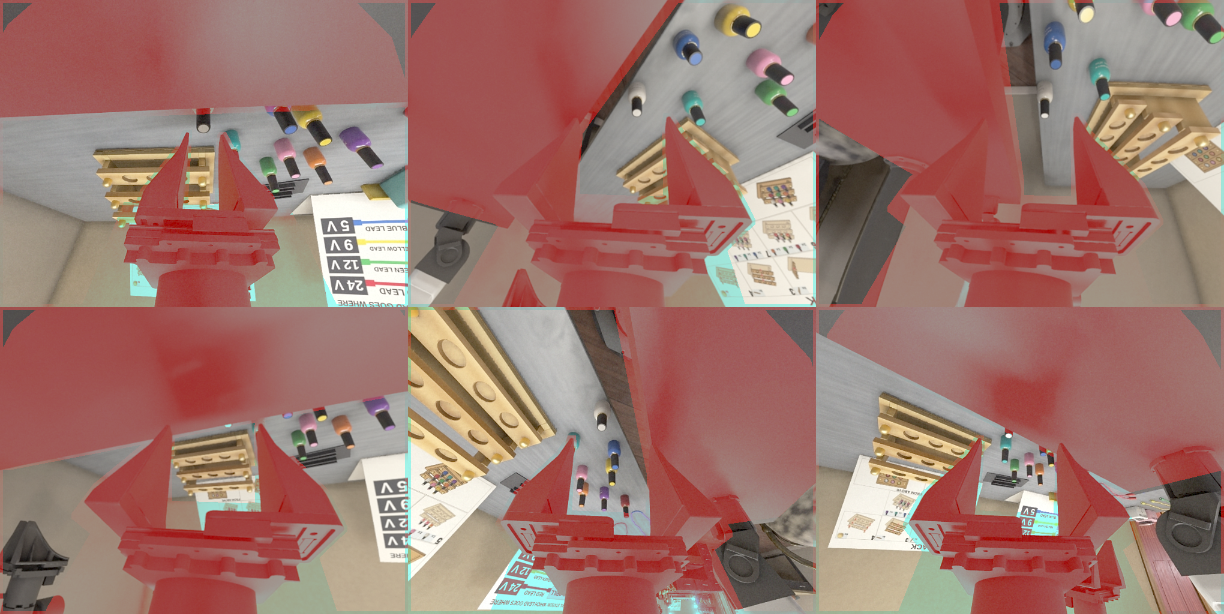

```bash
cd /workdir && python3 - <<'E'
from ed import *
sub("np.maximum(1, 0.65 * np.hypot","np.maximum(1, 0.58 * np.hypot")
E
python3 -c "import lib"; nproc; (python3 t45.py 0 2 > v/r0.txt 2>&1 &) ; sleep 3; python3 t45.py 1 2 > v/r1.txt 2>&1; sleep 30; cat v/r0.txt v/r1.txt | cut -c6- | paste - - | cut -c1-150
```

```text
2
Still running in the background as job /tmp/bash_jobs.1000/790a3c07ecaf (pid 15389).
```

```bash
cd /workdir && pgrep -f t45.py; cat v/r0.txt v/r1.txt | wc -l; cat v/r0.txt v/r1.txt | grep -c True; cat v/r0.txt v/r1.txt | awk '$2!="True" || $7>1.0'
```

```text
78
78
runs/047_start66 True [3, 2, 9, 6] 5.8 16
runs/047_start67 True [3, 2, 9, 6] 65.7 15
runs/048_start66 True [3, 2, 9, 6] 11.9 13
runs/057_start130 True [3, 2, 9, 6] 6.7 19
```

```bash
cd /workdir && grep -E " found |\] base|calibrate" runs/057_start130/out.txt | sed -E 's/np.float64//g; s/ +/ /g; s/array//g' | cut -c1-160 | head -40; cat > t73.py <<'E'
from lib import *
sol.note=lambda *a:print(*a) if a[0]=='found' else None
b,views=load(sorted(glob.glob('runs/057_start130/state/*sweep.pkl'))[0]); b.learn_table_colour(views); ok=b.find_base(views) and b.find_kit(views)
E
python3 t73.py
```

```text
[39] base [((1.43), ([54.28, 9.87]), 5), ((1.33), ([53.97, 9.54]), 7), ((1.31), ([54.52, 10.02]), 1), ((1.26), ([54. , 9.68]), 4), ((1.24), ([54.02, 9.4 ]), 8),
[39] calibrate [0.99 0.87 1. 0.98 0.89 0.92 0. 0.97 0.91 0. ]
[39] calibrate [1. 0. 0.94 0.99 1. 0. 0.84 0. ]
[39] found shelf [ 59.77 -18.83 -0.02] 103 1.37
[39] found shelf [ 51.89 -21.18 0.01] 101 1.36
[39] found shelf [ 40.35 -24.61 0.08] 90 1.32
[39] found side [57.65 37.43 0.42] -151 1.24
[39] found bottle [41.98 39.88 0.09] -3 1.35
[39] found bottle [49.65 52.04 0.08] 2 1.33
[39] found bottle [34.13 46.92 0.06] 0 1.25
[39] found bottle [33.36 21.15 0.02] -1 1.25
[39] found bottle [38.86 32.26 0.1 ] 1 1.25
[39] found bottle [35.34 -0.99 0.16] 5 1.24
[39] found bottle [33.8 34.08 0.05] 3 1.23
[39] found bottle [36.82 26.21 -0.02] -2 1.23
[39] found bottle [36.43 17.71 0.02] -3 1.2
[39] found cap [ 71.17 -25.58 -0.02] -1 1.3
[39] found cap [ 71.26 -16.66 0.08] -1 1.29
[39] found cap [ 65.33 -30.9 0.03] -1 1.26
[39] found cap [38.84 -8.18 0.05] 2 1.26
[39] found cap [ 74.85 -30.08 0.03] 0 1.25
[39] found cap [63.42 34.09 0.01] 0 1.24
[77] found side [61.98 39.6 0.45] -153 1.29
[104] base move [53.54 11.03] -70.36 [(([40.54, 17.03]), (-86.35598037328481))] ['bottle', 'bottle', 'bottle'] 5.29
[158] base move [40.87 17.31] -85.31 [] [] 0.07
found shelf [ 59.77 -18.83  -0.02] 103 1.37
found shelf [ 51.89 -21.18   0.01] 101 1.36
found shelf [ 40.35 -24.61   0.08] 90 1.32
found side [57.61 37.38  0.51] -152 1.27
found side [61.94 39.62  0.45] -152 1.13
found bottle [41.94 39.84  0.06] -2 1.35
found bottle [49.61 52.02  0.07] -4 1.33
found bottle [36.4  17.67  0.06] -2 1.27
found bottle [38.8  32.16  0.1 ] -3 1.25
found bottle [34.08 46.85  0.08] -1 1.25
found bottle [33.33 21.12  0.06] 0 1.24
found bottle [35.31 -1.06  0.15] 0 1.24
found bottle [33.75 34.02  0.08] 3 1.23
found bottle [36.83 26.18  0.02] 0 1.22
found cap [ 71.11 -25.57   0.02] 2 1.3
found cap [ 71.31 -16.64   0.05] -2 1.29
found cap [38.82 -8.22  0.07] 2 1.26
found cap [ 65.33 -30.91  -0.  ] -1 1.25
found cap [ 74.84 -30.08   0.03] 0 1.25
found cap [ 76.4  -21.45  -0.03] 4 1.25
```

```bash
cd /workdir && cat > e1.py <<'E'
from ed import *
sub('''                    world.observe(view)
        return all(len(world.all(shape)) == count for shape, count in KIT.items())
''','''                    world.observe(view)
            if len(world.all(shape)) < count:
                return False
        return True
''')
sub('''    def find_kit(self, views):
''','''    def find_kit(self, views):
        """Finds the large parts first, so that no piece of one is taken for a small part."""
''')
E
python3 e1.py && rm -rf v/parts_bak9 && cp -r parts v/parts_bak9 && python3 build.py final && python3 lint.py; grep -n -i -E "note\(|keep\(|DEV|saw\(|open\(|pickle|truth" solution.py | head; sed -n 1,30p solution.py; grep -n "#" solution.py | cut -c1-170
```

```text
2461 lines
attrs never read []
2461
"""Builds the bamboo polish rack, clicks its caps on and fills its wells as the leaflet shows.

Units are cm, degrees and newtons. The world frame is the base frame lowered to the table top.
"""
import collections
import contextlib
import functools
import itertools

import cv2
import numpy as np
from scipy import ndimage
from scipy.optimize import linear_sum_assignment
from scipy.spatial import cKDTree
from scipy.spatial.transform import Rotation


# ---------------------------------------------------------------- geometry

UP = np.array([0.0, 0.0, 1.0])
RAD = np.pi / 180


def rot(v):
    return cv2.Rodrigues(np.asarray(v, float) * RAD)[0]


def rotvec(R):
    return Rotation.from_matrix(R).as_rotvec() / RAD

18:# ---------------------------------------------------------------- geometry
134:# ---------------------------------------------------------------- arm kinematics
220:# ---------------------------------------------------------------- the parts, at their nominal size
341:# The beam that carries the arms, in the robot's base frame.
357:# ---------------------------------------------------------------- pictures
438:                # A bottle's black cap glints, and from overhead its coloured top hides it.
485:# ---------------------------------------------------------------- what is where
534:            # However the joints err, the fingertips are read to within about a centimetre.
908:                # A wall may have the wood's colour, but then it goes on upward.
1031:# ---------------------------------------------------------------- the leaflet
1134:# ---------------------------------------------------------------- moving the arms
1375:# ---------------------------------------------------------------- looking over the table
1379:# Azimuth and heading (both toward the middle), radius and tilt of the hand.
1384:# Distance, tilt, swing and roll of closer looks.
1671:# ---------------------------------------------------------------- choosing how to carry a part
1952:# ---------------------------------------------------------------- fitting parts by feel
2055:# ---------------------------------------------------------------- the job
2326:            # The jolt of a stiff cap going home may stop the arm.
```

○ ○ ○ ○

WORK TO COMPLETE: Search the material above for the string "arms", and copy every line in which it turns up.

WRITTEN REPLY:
341:# The beam that carries the arms, in the robot's base frame.
1134:# ---------------------------------------------------------------- moving the arms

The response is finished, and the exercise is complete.